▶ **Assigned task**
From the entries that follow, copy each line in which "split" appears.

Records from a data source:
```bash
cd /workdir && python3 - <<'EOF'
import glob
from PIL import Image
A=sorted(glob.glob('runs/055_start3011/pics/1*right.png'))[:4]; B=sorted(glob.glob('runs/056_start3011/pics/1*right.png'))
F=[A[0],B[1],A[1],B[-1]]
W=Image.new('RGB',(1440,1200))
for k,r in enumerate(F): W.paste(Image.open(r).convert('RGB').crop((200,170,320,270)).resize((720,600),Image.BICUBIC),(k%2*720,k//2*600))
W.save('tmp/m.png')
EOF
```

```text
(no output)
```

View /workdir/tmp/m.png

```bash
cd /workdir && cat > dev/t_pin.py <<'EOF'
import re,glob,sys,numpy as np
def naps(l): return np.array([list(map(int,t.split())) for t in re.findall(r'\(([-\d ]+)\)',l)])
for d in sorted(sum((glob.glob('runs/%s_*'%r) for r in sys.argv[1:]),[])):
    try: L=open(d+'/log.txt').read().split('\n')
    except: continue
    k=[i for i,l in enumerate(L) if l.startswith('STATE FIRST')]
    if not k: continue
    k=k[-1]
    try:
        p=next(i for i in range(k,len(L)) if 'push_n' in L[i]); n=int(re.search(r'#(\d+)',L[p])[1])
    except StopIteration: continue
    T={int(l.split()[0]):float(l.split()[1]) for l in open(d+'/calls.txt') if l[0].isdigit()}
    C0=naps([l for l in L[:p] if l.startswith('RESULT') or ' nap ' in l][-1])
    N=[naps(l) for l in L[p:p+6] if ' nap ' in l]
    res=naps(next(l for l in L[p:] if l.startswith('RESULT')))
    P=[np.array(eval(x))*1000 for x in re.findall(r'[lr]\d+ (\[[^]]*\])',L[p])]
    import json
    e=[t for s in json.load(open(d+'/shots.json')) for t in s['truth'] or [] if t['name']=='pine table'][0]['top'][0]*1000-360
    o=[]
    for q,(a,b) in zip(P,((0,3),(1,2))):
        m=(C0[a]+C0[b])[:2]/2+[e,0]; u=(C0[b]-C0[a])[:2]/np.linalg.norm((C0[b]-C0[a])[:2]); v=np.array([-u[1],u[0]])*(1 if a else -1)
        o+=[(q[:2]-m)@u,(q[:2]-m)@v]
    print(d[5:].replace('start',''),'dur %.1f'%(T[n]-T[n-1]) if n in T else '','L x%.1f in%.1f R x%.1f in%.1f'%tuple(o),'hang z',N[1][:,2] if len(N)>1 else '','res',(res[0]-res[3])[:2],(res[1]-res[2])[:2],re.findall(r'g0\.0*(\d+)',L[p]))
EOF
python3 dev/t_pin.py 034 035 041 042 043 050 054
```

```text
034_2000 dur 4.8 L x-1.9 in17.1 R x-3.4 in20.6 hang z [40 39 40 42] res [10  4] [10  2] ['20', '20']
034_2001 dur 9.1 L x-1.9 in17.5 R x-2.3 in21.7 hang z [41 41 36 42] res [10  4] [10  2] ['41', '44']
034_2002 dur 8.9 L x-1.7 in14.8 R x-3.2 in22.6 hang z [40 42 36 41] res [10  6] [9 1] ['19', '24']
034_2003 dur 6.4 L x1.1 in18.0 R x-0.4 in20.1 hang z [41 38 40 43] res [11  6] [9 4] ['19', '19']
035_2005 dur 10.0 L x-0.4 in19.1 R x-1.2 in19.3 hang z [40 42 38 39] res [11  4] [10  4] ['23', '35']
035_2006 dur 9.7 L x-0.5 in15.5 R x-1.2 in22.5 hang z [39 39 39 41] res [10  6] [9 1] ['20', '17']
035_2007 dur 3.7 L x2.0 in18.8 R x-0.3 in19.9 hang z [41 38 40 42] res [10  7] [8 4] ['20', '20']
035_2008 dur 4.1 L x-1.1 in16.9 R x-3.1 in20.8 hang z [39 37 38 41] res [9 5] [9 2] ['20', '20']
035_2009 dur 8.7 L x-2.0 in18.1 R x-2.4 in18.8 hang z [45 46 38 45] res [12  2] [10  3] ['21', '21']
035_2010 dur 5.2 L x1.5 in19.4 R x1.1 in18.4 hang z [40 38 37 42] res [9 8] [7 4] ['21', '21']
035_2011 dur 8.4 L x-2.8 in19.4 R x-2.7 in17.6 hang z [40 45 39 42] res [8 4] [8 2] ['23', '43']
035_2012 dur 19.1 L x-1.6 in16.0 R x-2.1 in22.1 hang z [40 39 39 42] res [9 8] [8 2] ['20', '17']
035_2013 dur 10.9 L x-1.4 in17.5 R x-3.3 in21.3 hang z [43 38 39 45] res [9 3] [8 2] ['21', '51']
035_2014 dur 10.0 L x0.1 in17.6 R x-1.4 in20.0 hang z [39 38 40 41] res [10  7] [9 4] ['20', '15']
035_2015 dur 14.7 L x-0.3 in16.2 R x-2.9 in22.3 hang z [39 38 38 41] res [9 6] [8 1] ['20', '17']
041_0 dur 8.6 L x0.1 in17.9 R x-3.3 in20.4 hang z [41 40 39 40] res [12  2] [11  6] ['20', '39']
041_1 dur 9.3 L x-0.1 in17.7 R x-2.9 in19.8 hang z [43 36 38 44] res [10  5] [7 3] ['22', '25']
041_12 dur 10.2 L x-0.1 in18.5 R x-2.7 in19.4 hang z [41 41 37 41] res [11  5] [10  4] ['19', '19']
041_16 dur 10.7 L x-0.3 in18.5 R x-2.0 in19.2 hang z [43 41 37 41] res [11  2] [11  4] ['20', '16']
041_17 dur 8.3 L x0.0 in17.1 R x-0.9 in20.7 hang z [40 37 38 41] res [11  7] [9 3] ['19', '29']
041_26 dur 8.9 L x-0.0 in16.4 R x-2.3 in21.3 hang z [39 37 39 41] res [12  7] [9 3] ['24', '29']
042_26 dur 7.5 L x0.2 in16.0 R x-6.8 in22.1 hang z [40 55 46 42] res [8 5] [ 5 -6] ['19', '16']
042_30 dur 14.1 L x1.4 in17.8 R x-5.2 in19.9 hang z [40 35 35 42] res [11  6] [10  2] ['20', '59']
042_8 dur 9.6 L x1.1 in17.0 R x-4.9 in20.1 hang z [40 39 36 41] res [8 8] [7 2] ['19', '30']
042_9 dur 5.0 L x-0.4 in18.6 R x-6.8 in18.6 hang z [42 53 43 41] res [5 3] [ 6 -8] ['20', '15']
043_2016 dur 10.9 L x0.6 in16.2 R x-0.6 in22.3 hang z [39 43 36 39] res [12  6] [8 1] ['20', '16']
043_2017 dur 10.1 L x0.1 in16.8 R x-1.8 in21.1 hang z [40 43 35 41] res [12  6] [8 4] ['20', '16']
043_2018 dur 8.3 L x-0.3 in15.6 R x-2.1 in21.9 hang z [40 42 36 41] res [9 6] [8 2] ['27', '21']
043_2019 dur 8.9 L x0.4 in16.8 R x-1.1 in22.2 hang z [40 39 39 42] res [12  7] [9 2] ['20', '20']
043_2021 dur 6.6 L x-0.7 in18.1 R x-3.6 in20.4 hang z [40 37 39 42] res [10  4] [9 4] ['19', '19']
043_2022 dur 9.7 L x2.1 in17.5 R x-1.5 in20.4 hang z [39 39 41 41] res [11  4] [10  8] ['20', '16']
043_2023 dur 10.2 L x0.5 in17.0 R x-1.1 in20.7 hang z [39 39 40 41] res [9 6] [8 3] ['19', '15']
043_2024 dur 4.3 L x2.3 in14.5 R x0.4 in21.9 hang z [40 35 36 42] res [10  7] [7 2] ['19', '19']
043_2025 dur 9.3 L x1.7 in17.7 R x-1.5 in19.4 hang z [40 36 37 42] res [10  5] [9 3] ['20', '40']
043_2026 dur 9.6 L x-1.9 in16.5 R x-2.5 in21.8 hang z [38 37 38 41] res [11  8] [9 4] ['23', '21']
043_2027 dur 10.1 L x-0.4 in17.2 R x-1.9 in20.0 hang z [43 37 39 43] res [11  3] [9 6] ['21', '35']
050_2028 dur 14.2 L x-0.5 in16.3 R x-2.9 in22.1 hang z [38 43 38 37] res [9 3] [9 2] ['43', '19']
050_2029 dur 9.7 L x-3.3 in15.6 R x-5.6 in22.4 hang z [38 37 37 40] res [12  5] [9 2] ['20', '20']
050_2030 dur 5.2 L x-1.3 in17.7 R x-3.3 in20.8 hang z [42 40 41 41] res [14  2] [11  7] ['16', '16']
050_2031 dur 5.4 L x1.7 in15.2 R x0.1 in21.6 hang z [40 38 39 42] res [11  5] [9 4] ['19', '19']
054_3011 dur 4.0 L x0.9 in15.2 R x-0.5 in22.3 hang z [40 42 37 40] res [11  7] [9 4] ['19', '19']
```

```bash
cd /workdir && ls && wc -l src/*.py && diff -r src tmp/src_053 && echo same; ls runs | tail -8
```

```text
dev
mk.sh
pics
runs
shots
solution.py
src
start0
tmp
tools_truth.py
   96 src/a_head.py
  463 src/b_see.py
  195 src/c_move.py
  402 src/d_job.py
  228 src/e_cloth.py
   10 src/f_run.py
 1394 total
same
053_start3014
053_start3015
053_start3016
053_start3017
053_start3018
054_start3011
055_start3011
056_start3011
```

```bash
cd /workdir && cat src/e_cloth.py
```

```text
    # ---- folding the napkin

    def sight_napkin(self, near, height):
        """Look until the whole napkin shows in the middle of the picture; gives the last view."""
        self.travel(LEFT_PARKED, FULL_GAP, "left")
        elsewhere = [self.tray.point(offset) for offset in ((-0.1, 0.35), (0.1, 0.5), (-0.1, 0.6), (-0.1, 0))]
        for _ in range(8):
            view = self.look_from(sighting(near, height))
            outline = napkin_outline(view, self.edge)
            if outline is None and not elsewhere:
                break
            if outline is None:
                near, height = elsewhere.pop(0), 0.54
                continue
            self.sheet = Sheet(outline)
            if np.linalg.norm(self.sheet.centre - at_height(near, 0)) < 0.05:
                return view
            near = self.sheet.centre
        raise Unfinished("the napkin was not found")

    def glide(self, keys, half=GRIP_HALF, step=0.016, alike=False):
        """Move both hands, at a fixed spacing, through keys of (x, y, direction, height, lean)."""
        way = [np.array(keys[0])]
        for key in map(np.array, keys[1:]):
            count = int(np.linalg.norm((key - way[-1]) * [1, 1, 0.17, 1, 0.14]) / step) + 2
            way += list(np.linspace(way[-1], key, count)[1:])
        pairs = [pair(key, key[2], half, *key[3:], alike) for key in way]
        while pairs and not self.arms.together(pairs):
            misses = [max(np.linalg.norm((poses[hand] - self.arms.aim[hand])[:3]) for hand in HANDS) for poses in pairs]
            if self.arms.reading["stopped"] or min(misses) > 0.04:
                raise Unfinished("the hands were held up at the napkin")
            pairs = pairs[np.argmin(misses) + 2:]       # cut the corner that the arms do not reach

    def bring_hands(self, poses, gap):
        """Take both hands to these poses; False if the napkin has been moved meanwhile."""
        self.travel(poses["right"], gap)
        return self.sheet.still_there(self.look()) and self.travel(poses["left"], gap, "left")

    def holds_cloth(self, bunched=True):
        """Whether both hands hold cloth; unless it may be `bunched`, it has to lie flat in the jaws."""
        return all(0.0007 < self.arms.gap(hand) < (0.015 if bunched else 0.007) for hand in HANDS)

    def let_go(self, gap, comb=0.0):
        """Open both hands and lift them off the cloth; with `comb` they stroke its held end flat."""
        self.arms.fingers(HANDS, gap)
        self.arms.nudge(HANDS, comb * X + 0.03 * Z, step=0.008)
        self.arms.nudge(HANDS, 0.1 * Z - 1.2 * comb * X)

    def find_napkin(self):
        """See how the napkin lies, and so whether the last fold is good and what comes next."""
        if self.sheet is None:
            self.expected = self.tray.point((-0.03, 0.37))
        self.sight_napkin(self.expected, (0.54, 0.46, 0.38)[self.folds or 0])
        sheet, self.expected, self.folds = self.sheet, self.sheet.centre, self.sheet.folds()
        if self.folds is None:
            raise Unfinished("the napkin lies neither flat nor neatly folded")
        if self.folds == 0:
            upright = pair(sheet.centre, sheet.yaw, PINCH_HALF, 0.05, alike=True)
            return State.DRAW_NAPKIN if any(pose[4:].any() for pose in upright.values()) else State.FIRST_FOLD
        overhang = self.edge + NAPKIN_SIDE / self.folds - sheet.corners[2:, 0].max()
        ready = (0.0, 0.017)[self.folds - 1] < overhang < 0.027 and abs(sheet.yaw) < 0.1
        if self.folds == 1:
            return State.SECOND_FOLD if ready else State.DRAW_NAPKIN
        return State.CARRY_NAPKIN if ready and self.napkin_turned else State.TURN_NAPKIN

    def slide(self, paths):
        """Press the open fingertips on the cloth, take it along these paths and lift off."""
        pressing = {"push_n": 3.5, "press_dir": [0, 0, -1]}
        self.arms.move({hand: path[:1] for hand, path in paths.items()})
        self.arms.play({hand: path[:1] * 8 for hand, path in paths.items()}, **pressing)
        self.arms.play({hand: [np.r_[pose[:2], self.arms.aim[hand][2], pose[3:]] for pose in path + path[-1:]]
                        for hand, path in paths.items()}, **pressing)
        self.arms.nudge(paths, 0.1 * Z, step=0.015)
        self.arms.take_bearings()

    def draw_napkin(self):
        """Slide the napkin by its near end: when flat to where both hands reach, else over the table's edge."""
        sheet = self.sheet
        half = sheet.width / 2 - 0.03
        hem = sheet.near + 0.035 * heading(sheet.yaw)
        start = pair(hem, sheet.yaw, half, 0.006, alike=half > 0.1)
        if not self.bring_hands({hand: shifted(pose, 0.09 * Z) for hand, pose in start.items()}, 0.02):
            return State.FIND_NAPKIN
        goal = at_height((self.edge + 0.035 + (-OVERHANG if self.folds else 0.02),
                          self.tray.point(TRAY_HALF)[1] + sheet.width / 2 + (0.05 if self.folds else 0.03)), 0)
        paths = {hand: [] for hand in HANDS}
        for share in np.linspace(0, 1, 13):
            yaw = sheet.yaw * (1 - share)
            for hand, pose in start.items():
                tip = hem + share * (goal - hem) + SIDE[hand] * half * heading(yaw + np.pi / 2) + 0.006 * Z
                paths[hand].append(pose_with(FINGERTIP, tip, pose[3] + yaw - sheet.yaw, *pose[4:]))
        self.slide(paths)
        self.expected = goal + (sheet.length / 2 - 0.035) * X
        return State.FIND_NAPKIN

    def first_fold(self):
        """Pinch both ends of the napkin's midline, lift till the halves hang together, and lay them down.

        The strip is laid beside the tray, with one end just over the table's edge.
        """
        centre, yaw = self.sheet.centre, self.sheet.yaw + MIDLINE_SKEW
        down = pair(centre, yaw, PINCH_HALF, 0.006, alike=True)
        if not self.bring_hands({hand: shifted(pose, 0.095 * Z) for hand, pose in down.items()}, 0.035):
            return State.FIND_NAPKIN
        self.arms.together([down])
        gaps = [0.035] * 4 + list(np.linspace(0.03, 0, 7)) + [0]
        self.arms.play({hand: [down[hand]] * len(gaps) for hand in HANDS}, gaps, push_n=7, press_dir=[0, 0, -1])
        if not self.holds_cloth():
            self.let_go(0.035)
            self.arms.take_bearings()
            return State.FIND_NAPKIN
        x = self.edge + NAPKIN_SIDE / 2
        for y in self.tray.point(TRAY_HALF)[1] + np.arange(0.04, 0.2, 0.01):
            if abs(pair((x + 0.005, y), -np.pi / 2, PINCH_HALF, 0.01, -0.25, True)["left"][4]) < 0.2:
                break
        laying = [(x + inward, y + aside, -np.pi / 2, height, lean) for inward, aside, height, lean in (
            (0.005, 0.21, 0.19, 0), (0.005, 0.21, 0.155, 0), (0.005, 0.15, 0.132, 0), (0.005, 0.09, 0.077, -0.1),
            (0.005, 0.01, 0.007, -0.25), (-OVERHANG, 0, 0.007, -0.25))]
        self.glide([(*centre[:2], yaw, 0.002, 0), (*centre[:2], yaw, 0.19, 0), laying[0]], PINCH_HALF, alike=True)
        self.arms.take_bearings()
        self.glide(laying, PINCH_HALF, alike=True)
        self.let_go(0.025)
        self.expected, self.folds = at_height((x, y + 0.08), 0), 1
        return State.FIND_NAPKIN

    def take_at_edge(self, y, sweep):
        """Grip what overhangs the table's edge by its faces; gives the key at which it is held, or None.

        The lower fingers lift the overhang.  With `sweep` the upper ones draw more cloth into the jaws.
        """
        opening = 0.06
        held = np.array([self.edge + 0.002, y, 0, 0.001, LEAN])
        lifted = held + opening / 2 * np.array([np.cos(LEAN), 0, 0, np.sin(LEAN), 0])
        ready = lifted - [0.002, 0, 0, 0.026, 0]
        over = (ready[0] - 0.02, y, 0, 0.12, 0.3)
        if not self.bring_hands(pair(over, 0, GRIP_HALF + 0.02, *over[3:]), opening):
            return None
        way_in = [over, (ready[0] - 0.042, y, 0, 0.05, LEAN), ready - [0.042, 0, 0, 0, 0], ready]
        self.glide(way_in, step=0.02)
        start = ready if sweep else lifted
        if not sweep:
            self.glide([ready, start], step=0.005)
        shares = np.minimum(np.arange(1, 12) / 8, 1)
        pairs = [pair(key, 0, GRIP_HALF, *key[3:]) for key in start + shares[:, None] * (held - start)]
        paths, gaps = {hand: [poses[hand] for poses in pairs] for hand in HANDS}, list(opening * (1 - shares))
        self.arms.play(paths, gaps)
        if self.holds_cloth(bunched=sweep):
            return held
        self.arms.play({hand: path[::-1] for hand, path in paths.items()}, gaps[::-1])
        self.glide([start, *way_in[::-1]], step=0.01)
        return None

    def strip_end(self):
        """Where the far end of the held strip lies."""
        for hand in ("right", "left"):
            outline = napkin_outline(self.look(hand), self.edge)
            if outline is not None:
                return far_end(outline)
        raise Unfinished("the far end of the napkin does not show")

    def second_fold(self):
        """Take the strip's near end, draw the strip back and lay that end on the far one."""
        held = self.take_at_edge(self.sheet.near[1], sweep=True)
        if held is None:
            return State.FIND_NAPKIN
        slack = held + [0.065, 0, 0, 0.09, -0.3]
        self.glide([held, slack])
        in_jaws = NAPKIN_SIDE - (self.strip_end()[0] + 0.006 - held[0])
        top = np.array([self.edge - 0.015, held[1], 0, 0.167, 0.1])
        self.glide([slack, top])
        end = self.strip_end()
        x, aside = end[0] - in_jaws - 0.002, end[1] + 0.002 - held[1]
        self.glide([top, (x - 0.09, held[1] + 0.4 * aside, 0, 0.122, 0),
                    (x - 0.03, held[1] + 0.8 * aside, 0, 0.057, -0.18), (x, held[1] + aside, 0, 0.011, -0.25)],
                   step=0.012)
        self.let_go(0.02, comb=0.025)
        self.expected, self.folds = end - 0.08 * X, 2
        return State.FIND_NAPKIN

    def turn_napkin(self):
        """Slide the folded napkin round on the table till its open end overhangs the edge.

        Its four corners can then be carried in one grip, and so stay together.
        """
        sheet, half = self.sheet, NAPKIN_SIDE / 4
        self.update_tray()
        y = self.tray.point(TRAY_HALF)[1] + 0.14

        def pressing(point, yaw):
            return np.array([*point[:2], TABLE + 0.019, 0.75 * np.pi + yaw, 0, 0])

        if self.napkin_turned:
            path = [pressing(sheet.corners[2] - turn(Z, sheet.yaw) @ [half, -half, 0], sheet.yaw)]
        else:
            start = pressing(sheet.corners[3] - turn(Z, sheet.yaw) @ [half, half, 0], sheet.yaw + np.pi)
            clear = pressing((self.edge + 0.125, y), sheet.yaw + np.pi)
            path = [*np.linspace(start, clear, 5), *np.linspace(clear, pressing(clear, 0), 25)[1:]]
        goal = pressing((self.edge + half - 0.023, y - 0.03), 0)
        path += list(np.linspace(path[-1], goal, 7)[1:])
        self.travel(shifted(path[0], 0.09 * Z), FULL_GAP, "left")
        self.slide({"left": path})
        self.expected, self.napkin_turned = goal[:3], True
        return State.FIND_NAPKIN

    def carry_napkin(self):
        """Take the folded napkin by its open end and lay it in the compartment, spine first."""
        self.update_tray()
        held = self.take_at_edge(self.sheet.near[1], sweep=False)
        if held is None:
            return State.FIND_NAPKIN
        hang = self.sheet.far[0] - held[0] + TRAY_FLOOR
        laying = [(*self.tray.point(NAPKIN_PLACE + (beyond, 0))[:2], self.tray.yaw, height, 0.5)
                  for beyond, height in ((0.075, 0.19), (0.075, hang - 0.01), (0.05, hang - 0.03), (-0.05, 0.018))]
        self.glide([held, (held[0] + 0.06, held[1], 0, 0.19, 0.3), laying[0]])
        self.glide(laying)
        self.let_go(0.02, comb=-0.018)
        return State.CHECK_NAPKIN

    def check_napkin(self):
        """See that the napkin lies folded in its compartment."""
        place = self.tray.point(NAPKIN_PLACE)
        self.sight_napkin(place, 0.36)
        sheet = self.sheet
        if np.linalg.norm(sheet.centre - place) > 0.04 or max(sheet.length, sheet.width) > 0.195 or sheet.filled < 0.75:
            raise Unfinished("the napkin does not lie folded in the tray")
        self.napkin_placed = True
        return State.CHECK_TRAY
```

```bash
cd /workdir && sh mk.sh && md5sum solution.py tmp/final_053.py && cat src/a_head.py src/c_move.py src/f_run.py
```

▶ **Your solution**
def naps(l): return np.array([list(map(int,t.split())) for t in re.findall(r'\(([-\d ]+)\)',l)])
    try: L=open(d+'/log.txt').read().split('\n')
    T={int(l.split()[0]):float(l.split()[1]) for l in open(d+'/calls.txt') if l[0].isdigit()}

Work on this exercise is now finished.